Наконец — как я ждал этого! — из чащи леса выходит Лауэри и, спускаясь по склону холма, приближается к домику. Рубашку он снял и держит в руке. Он сильный красивый мужчина, он воплощение жизненного успеха, его вторжение в мир Элен каким-то странным и чудесным образом принесло ей исцеление… Элен не повезло только в том, что она его терпеть не может. Джимми — вот кем она бредит по-прежнему, Джимми — и тем праздником, в который превратилась бы ее жизнь с ним (и превратилась по праву), если бы сама Элен не показала себя (ни с того ни с сего) высоконравственным, не способным на убийство, человеком.

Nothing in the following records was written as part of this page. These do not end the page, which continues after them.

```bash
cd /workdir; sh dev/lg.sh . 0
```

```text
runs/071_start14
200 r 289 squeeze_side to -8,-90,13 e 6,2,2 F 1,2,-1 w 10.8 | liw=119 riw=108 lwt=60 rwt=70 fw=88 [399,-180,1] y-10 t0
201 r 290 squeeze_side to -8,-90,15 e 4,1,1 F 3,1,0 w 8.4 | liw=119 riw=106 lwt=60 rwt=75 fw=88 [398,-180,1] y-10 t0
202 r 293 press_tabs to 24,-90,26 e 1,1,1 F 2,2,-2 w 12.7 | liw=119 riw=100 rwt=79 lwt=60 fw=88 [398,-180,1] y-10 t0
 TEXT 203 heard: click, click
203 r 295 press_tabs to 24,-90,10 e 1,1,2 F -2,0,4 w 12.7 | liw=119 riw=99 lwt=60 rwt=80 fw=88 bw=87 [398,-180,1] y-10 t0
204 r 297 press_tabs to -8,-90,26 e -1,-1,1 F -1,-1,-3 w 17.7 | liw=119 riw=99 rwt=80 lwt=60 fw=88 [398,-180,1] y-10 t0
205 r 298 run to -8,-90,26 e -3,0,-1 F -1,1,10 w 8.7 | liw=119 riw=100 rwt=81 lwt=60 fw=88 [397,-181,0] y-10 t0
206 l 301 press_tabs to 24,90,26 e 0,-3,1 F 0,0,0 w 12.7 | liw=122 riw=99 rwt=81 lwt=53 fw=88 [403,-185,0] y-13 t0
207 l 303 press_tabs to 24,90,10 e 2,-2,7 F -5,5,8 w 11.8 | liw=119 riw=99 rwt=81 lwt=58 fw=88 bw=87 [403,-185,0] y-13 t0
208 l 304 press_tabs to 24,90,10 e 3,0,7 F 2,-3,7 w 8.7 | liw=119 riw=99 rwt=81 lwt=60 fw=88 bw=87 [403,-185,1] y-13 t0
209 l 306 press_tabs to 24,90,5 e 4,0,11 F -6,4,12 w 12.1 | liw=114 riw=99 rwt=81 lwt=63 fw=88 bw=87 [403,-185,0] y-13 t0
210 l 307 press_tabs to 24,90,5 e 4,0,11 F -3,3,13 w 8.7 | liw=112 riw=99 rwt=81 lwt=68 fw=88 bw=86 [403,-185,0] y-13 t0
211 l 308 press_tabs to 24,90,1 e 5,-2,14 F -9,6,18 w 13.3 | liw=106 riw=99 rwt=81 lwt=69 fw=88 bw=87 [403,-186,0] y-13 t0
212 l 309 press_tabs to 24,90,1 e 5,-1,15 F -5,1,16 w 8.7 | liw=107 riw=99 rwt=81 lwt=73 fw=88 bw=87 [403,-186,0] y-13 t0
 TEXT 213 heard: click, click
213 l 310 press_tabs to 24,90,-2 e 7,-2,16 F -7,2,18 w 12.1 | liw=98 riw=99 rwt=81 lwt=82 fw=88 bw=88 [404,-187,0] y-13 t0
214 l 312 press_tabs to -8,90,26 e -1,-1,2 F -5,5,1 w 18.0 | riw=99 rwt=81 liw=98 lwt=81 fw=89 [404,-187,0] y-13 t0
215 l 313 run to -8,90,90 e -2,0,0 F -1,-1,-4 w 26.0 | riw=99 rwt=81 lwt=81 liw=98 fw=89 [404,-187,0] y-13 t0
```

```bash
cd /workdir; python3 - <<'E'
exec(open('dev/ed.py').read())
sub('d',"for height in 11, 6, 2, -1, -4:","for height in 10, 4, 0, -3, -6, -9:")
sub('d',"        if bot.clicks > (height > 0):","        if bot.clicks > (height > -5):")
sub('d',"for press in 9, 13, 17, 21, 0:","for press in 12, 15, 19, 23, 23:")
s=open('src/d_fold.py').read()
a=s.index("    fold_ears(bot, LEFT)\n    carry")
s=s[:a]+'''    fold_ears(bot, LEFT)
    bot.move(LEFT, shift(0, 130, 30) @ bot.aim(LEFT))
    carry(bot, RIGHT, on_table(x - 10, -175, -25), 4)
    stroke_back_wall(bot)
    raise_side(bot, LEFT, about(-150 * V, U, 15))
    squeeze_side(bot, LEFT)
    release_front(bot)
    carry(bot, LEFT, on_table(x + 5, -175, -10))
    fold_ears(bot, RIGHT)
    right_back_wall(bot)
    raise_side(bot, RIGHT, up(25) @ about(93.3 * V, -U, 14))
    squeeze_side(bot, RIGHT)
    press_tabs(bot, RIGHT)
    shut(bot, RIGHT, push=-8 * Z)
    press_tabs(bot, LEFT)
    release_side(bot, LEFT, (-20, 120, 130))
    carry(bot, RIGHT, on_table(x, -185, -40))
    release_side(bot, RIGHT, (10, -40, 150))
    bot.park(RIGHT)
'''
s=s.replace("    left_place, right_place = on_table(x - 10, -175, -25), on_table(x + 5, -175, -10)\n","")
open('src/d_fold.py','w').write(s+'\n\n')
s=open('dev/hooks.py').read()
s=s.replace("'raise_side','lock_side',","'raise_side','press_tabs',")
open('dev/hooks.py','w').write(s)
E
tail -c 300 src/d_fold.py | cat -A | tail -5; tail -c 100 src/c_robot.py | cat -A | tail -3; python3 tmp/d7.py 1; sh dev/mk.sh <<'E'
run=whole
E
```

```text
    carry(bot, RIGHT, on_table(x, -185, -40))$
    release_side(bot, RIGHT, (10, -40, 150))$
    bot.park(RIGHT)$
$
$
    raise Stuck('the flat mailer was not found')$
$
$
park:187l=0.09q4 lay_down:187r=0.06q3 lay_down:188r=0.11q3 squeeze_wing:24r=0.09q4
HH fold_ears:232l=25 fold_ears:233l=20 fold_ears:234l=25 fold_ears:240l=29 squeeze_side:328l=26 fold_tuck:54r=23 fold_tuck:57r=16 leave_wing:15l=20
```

— А может, я полюблю этого ребеночка, — неуверенно говорит она.
— Может, и полюбишь. Такое порой бывает.
— А с другой стороны, я вполне могу его и возненавидеть. — Она со строгим видом поднимается с места, приветствуя супруга. — Иногда я воображаю, будто именно так и выйдет.
После их отъезда — а простились они и впрямь, как новые соседи, заехавшие только познакомиться, с улыбочками и пожеланиями доброго здравия и многих лет — я надеваю плавки и направляюсь пешком к пруду, это где-то полтора километра. Я ни о чем не думаю и ничего не чувствую; я окаменел, как человек, попавший в периметр страшной автомобильной катастрофы или взрыва: он мельком взглянул на лужи крови и сразу же, целый и невредимый, как ни в чем не бывало удалился по своим делам.
На краю пруда копаются в песке малыши под надзором лабрадора Солнце и няньки, которая поднимает глаза от книги и говорит мне: «Привет!» Читает она, кстати, «Джейн Эйр». Купальный халат Клэр разложен на камне, на котором мы всегда оставляем наши вещи, а сама она нежится на солнышке, забравшись на плот.